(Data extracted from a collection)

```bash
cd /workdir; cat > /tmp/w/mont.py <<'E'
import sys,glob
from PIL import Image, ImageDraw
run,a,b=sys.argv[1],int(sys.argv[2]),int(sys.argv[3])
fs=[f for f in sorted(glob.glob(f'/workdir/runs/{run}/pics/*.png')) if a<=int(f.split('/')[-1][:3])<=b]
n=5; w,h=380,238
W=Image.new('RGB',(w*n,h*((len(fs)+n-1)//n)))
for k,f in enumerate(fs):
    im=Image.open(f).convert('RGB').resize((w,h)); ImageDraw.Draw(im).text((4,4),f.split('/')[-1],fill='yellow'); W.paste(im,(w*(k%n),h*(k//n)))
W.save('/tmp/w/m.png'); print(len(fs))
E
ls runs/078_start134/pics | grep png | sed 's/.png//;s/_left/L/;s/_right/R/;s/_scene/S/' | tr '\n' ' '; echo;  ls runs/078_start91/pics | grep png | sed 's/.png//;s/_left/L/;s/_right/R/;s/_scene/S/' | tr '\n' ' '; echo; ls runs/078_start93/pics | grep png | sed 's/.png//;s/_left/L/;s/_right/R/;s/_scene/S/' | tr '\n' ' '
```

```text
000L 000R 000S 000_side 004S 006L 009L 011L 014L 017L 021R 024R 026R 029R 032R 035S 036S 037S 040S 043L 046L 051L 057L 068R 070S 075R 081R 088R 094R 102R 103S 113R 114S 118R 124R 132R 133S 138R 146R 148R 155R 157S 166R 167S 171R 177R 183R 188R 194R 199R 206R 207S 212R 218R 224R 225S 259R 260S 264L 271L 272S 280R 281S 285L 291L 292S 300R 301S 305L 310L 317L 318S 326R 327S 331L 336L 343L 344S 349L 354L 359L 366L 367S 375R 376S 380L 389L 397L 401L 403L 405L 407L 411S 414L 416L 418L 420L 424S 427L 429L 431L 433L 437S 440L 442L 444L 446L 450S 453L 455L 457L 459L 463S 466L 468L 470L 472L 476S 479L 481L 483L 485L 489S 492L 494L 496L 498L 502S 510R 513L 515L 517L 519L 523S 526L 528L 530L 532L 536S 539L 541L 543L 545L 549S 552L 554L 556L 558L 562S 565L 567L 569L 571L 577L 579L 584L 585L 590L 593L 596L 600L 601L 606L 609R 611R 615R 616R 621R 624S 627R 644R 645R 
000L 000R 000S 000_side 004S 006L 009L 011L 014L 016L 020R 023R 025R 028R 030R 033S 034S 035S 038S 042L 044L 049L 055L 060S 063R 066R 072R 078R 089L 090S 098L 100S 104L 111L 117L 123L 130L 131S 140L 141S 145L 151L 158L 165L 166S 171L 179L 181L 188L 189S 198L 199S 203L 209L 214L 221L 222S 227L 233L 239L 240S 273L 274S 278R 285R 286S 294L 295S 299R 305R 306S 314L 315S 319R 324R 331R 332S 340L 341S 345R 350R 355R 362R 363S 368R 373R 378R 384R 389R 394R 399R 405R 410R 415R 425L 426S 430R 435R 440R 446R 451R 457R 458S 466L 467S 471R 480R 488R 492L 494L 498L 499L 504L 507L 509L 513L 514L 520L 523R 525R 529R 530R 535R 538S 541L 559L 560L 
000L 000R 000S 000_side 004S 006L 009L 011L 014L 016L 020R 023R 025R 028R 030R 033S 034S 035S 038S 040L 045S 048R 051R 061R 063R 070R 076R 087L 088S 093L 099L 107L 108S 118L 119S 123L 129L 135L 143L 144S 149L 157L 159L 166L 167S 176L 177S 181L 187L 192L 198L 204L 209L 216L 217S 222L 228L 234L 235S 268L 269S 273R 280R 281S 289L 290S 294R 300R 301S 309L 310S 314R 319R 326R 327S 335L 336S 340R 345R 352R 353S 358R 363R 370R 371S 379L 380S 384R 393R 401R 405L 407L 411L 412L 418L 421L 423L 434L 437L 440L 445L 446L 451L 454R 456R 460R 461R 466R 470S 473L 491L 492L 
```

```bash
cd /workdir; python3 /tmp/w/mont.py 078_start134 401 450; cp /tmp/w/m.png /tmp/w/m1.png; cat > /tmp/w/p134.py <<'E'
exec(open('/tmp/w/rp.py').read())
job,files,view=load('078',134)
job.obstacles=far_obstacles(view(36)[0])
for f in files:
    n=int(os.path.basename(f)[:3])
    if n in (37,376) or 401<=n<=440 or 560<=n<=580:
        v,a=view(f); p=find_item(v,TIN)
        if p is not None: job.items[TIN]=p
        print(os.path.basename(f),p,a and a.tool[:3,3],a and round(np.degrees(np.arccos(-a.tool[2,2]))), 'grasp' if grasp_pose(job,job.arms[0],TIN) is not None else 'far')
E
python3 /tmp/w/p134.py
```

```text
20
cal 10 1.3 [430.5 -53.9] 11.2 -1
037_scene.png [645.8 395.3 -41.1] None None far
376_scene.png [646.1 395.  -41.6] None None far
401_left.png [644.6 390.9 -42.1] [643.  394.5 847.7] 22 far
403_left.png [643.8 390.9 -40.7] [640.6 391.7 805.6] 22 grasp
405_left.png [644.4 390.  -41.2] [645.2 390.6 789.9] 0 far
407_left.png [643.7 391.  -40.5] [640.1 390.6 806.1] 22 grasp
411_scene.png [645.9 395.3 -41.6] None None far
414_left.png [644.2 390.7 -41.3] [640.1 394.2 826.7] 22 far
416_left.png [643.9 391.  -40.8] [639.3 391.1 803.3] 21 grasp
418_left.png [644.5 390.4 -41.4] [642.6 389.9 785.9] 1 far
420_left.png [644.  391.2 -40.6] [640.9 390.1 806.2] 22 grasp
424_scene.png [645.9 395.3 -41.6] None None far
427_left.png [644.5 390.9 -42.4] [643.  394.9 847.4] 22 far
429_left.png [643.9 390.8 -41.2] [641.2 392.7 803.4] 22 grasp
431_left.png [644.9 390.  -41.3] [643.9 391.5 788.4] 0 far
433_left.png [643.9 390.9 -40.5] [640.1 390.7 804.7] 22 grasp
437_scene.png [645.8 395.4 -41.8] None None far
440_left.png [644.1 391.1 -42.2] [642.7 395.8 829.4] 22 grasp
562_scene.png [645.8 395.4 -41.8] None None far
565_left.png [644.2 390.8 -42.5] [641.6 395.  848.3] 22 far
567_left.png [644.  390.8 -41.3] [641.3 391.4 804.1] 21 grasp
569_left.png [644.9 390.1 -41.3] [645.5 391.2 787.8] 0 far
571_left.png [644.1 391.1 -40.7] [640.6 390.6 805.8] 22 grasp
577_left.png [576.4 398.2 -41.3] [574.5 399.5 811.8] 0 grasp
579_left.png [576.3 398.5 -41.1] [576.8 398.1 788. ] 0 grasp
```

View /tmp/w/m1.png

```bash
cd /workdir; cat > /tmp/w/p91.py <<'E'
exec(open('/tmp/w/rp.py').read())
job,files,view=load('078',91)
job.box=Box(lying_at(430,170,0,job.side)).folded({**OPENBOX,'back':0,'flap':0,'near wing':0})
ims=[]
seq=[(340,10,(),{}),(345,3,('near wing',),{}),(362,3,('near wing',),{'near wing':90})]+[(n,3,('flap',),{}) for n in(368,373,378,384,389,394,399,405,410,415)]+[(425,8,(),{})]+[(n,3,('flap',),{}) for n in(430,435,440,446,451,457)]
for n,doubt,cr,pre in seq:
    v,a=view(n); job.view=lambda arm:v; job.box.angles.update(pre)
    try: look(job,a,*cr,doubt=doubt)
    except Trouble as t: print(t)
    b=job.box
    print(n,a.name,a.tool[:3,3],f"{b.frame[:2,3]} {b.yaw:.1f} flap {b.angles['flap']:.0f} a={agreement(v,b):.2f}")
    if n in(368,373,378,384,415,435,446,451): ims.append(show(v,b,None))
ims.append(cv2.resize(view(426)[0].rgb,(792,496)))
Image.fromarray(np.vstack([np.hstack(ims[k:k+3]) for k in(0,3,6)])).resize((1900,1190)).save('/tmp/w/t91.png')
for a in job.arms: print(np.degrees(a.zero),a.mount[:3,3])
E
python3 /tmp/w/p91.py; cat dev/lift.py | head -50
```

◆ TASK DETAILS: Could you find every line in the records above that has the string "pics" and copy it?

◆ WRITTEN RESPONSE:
fs=[f for f in sorted(glob.glob(f'/workdir/runs/{run}/pics/*.png')) if a<=int(f.split('/')[-1][:3])<=b]
ls runs/078_start134/pics | grep png | sed 's/.png//;s/_left/L/;s/_right/R/;s/_scene/S/' | tr '\n' ' '; echo;  ls runs/078_start91/pics | grep png | sed 's/.png//;s/_left/L/;s/_right/R/;s/_scene/S/' | tr '\n' ' '; echo; ls runs/078_start93/pics | grep png | sed 's/.png//;s/_left/L/;s/_right/R/;s/_scene/S/' | tr '\n' ' '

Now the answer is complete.